You should subscribe for the full episode, but here are a few takeaways from our conversation with Gaurang Mathur.

The massive scale of Salesforce Formulas

If you’re like me, you’ve spent more time than you’d like combing through your formulas for missing parentheses and commas. That’s where this week’s guest, Gaurang Mathur, comes in. As a Senior Product Manger on the AI App Development team at Salesforce, he’s trying to make formulas a little easier for admins with Setup with Agentforce.

According to Gaurang, there are 5 billion formulas executed on Salesforce each month. They’re created, managed, and modified by 7 million admins and developers. The scale of formulas is truly massive, and they’re a fundamental building block of Salesforce.
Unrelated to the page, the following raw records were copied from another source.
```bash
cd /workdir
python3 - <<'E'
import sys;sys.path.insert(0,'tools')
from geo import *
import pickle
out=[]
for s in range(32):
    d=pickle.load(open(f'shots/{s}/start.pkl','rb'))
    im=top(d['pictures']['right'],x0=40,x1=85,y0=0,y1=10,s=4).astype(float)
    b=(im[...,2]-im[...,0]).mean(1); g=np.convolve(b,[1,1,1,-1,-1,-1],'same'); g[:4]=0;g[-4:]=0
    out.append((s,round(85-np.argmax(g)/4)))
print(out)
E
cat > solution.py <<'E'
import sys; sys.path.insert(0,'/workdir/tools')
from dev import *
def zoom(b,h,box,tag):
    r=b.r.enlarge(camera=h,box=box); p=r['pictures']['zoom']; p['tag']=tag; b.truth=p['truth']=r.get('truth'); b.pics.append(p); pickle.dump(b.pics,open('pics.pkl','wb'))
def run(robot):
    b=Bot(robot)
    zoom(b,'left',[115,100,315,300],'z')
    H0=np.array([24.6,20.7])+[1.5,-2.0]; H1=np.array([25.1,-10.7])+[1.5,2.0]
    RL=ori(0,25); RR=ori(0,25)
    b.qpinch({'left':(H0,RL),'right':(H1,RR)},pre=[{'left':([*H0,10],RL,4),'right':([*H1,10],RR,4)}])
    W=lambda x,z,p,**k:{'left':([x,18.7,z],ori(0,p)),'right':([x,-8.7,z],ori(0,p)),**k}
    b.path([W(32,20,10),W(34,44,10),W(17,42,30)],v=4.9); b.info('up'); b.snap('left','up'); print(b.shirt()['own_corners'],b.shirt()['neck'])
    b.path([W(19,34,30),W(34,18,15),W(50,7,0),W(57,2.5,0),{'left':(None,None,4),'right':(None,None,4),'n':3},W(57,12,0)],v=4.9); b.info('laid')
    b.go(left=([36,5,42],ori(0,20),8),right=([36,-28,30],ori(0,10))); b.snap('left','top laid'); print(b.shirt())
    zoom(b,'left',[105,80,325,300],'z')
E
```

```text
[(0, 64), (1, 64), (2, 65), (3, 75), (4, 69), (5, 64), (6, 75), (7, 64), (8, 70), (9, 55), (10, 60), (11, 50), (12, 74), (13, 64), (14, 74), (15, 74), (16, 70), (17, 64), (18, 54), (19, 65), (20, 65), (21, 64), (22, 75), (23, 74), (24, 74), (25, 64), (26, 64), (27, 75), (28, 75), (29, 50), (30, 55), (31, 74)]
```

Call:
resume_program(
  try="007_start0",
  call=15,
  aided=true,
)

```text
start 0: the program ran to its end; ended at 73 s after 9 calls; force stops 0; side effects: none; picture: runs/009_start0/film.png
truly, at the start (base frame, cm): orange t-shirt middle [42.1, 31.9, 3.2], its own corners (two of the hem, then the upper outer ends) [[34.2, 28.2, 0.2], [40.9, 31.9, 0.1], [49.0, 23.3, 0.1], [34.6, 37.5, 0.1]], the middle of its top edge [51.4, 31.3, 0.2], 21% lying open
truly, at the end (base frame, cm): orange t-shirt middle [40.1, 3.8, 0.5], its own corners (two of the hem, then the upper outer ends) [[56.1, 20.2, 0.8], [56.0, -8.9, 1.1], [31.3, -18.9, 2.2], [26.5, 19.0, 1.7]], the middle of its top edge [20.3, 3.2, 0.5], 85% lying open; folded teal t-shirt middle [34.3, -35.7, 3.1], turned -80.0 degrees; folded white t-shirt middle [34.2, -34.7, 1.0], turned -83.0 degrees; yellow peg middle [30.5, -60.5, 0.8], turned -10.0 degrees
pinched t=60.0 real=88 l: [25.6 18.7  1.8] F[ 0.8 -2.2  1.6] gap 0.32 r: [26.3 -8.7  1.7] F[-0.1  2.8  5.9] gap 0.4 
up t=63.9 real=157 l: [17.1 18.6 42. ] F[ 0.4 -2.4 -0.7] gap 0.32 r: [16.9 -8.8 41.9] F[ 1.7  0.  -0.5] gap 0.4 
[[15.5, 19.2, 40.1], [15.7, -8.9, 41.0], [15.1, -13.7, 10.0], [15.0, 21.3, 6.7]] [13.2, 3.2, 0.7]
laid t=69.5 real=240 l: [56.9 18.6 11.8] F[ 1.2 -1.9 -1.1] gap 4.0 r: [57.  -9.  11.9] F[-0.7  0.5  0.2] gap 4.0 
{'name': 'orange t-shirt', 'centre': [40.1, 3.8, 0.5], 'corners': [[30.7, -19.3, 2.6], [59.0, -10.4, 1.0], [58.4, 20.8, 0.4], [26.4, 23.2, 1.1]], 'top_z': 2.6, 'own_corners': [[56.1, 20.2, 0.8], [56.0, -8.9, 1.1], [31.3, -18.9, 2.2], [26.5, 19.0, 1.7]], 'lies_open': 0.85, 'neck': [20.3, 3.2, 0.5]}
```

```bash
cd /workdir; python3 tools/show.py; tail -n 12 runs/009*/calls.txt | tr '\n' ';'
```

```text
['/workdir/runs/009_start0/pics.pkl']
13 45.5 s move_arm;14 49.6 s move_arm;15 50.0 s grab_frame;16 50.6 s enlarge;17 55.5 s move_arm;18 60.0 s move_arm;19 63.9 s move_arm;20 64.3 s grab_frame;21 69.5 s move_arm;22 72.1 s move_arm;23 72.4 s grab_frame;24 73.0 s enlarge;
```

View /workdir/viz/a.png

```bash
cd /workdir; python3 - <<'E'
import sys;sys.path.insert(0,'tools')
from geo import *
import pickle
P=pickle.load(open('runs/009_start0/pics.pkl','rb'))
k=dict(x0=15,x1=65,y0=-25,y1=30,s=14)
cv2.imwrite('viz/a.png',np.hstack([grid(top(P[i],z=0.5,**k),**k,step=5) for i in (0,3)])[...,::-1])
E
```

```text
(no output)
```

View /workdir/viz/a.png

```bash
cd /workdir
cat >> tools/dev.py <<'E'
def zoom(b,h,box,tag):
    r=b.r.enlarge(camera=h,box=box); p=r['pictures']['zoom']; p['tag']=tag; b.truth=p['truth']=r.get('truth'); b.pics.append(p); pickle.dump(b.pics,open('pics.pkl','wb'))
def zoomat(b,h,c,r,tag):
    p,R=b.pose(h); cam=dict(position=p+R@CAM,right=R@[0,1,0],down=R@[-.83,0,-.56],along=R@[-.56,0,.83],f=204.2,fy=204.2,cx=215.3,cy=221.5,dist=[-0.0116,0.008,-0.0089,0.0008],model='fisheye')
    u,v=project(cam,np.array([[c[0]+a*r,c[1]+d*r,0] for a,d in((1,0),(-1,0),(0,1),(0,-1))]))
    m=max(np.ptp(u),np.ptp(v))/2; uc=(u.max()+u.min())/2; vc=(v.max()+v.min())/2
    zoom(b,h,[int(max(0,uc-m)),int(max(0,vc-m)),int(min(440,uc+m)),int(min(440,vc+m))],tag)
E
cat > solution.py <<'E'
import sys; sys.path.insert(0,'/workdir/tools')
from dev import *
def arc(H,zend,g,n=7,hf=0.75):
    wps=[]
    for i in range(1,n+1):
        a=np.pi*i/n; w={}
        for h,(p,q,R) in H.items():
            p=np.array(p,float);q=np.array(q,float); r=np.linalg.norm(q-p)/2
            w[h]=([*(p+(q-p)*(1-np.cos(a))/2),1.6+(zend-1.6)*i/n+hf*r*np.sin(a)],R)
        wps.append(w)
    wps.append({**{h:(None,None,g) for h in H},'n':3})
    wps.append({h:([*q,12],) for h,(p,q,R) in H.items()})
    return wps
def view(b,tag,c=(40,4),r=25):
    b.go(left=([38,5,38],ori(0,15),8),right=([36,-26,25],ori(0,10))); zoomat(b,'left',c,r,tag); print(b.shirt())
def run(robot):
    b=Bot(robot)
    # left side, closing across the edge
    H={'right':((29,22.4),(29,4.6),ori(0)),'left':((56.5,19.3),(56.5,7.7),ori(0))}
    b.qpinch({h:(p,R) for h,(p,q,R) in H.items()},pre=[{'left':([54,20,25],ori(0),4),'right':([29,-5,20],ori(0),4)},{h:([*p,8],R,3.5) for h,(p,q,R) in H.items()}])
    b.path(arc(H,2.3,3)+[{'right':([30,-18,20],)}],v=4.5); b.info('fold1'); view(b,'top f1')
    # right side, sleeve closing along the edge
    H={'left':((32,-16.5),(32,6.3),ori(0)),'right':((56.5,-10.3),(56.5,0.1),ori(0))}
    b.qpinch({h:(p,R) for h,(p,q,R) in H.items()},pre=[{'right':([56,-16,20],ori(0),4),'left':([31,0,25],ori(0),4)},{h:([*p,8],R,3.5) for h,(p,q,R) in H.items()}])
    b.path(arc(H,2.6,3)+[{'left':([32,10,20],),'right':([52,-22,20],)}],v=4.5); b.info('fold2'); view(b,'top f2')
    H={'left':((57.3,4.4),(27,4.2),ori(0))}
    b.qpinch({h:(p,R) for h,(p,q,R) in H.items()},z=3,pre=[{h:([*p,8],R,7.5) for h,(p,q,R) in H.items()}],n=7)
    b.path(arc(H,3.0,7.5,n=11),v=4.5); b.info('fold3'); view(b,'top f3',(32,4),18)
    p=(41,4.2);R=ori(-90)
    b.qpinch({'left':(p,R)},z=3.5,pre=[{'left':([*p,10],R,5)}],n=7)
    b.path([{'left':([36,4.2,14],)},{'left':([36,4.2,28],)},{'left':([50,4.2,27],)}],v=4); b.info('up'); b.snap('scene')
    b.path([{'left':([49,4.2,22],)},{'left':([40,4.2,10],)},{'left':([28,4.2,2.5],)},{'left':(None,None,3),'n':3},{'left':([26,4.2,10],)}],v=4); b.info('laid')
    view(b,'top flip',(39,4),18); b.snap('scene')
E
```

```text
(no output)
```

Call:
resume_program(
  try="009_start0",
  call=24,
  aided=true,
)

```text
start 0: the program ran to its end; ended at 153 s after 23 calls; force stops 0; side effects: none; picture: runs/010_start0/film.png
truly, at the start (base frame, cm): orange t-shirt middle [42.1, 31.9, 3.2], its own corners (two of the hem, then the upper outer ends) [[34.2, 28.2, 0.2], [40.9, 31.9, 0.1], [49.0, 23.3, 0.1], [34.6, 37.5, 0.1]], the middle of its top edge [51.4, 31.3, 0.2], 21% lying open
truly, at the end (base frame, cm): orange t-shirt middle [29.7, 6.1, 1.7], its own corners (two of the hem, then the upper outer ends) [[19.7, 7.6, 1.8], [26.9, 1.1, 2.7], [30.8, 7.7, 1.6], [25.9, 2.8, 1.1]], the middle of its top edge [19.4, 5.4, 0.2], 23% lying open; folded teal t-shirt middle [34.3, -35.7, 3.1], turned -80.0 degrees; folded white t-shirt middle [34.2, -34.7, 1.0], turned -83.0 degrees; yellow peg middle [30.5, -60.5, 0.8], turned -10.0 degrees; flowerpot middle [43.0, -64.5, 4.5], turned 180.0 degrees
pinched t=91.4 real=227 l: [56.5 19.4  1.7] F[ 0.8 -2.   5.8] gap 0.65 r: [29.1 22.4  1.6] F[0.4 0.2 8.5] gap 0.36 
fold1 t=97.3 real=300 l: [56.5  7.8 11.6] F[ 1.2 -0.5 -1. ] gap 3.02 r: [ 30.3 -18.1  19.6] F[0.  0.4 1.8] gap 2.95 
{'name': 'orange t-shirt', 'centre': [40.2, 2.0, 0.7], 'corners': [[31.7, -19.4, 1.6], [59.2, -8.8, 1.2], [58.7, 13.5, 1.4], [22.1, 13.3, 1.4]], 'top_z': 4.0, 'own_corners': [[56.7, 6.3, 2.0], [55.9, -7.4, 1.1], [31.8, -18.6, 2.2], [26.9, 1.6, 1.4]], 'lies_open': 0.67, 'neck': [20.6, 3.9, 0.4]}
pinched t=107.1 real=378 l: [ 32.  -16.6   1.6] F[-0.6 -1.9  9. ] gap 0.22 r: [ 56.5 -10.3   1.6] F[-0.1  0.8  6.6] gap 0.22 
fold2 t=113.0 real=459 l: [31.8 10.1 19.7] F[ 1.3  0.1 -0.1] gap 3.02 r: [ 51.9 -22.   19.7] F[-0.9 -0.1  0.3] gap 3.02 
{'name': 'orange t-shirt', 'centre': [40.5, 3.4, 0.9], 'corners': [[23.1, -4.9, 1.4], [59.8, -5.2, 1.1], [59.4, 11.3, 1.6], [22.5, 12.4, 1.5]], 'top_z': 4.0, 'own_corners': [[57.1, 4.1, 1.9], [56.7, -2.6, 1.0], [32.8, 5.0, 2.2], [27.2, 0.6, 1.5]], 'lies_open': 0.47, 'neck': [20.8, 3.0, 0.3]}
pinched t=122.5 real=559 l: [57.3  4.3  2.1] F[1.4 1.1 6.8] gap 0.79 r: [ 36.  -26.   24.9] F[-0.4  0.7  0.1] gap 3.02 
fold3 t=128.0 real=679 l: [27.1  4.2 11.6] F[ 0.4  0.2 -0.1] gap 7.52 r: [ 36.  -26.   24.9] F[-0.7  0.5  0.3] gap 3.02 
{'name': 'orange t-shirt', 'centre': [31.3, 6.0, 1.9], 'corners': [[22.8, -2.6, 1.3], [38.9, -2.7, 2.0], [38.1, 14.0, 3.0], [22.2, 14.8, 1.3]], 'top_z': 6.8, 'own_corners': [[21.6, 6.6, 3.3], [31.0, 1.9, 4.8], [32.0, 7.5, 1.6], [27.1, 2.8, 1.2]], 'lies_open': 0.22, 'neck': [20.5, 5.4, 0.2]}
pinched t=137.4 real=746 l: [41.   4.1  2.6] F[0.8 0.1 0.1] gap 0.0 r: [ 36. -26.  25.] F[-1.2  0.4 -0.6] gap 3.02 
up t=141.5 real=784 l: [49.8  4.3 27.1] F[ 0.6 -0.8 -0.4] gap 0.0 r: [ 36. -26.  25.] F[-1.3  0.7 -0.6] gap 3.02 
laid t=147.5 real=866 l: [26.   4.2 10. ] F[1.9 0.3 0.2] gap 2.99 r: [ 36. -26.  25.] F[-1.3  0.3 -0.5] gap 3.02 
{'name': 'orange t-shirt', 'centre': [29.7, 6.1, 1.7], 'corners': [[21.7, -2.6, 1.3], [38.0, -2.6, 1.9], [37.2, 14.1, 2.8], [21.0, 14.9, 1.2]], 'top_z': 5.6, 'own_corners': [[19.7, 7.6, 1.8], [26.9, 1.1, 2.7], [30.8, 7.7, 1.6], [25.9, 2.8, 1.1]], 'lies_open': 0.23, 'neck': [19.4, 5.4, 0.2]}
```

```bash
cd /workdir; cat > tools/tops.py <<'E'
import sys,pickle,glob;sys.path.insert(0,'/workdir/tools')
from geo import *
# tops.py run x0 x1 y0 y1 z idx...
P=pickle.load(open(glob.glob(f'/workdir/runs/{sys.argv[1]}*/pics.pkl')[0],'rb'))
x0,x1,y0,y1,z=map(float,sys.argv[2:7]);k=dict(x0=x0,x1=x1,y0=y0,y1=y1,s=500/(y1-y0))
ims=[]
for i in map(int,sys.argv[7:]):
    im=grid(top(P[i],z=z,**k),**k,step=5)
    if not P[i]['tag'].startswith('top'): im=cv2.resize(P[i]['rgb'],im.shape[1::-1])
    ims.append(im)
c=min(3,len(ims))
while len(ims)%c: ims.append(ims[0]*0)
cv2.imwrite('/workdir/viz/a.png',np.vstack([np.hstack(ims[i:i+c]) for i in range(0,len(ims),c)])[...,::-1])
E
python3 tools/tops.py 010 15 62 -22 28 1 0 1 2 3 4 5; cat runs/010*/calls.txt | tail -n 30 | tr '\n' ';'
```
However, that means they’re difficult to work with, and that’s where the Setup with Agentforce beta comes in.

How Setup with Agentforce simplifies formulas

We know that AI is really good at summarizing, debugging, and processing large amounts of information very quickly. Setup with Agentforce lets admins harness those agentic powers to make formulas easier to work with. You can diagnose problems, change an automation, or add something new.

Gaurang sees Setup with Agentforce as a game-changer for admins working with inherited orgs. If something isn’t working or you need to make changes, you’re usually spending hours wading through formulas to sort out what’s essential and what’s just buried tech debt.

With the beta, you’ll be able to get a helping hand from an AI agent that can validate, describe, and even fix your formulas. Instead of having to figure out what does what, you can focus on making decisions and building something that works faster than ever before.

What’s next for AI in Salesforce

As far as what’s coming next, Gaurang thinks that AI will continue to amplify what we can build in Salesforce. As he points out, we’ve actually been using AI for almost a decade in things like navigation apps, recommendations, and even autocorrect. There’s no reason to be intimidated.

Looking forward, his team is looking at ways to use AI to collect feedback and make adjustments that make it even easier to work with and more powerful for users.

Make sure to listen to the full episode for more from Gaurang about formulas and Setup with Agentforce. And don’t forget to subscribe to the Salesforce Admins Podcast so you never miss an episode.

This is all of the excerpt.